Weight and height measurements were taken with participants in underwear and barefoot. An Año-Sayol scale was used for weight measurement (reading interval 0 to 120 kg and a precision of 100 g), and a Holtain wall stadiometer for height measurement (reading interval 60 to 210 cm, precision 0.1 cm). BMI was calculated according to the following formula: weight (kg) / height2 (m).
Skinfold-thickness measurements were performed in triplicate at the biceps, triceps, subscapular, and suprailiac sites, and the mean of the 3 values was used, and measurements were performed by the same trained individual. Skinfold thicknesses values were measured to a precision of 0.1 mm on the left side of the body with Holtain skinfold calipers (CMS Weighing Equipment, Crymych, United Kingdom). The percentage of total body fat, fat mass (kg) and fat-free mass (kg) were calculated using the equations reported by Slaughter et al. [16], adjusted for sex and age. In the same way, the fat mass index (FMI) and the fat free mass index (FFMI) were estimated using the following formulas: fat mass (kg) / height2 (m), and free fat mass (kg) / height2 (m), respectively.

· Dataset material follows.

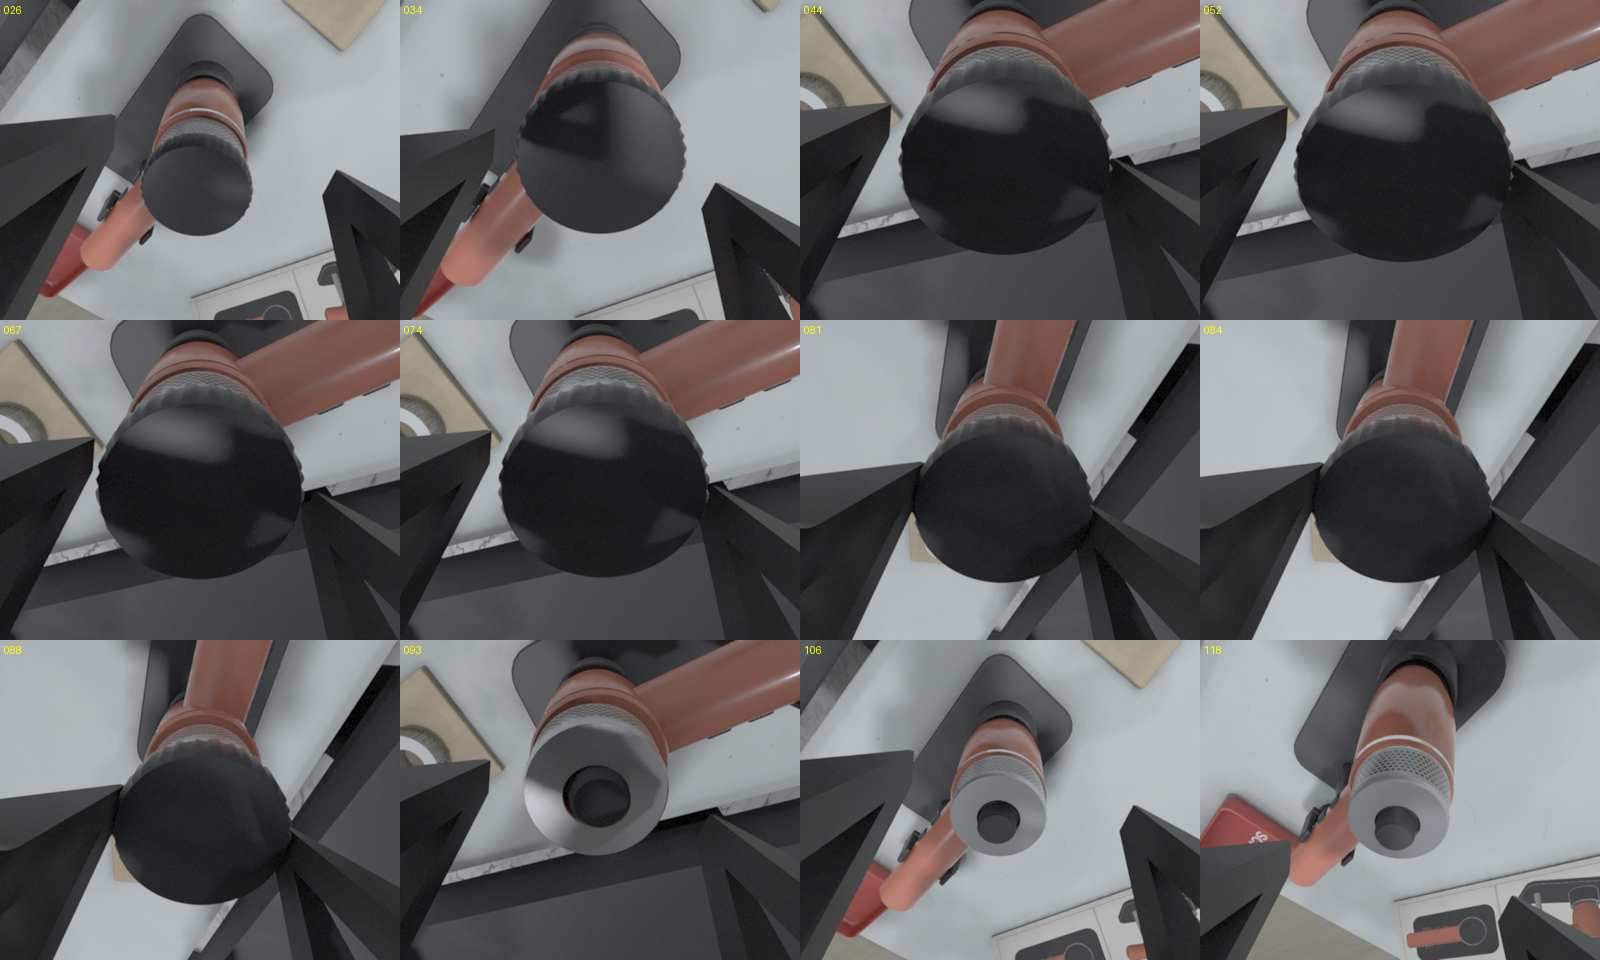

The z-score values for the BMI were computed using the program Aplicación Nutricional, from the Spanish Society of pediatric gastroenterology, hepatology and nutrition (Sociedad Española de Gastroenterología, Hepatología y Nutrición Pediátrica, available at http://www.gastroinf.es/nutritional/). The graphics from Ferrández et al. (Centro Andrea Prader, Zaragoza 2002) were used as reference charts [17].
Statistical analysis
Results are displayed as means (M) with corresponding standard deviations (SDs). The statistical analysis (descriptive statistics, percentiles calculation, Student’s t test, and analysis of variance) was executed using the program Statistical Packages for the Social Sciences version 20.0 (SPSS, Chicago, IL, USA). The condition for statistical significance was a P-value <0.05.
Parents and/or legal guardians were informed and provided written consent for the participation in this study in all cases. This study was approved by the Ethics Comm ittee for Human Investigation of Navarra Hospital Complex (in accordance with the ethical standards laid down in the 1964 Declaration of Helsinki and later amendments).